6. Communication publique : Une transparence accrue est exigée, avec l’obligation de communiquer sur les actions menées en matière de devoir de vigilance.
Un accent particulier sur la transition climatique
La CSDDD va au-delà du simple devoir de vigilance en imposant aux entreprises de s’engager concrètement dans la lutte contre le changement climatique. Elles devront adopter un plan de transition aligné avec l’objectif de limiter le réchauffement climatique à 1,5°C, conformément aux Accords de Paris.
Ce plan implique :
– L’identification des risques climatiques pour leurs activités
– La mise en œuvre d’actions concrètes de transition
– L’élaboration d’un plan financier pour soutenir ces actions et anticiper les risques climatiques
Bien que l’idée de lier la rémunération des dirigeants à la mise en œuvre effective de ce plan n’ait pas été retenue, cette obligation de moyens représente un pas significatif vers une responsabilisation accrue des entreprises face à l’urgence climatique.
Une synergie avec la CSRD pour un reporting plus complet
La CSDDD s’articule étroitement avec cette directive européenne sur le reporting extra-financier, la Corporate Sustainability Reporting Directive (CSRD). Les obligations de la CSDDD en matière de cartographie des risques et de plan de transition climatique alimenteront directement les rapports de durabilité exigés par la CSRD.
Cette complémentarité renforce la cohérence du cadre réglementaire européen en matière de durabilité et de responsabilité sociétale des entreprises. Elle permet d’assurer que les actions entreprises dans le cadre du devoir de vigilance se traduisent par une transparence accrue dans les rapports extra-financiers.
Un contrôle rigoureux et des sanctions dissuasives
Pour garantir l’efficacité de la CSDDD, un système de contrôle et de sanctions a été prévu. Chaque État membre devra désigner une autorité de contrôle nationale, tandis qu’un réseau européen coordonnera les efforts au niveau de l’Union.

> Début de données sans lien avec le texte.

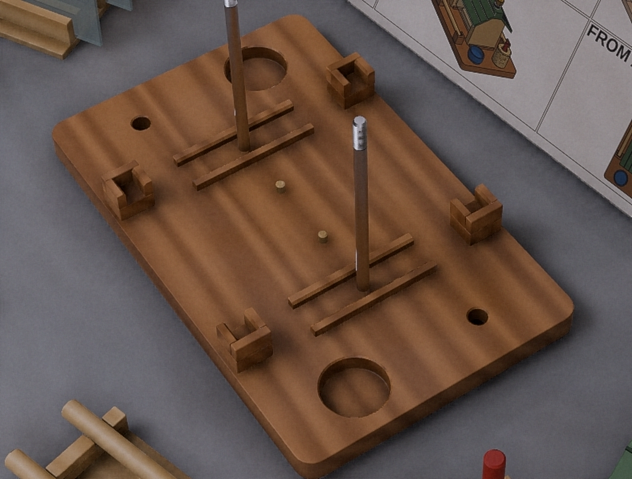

Les sanctions financières pourront atteindre jusqu’à 5% du chiffre d’affaires mondial de l’entreprise en infraction, une mesure dissuasive inspirée du RGPD. De plus, la Commission européenne prévoit d’utiliser le principe du « Name and Shame », rendant publics les noms des entreprises ne respectant pas leurs obligations.
Bien que la responsabilité civile directe des entreprises en cas de dommages n’ait pas été retenue dans la version finale de la directive, les États membres restent libres d’inclure cette disposition dans leur transposition nationale.
La CSDDD représente un changement de paradigme pour les grandes entreprises opérant en Europe. Elle les oblige à intégrer pleinement les enjeux de durabilité et de respect des droits humains dans leur stratégie et leurs opérations quotidiennes. Cette directive marque une étape décisive vers une économie plus responsable et durable, alignée sur les objectifs ambitieux de l’European Green Deal.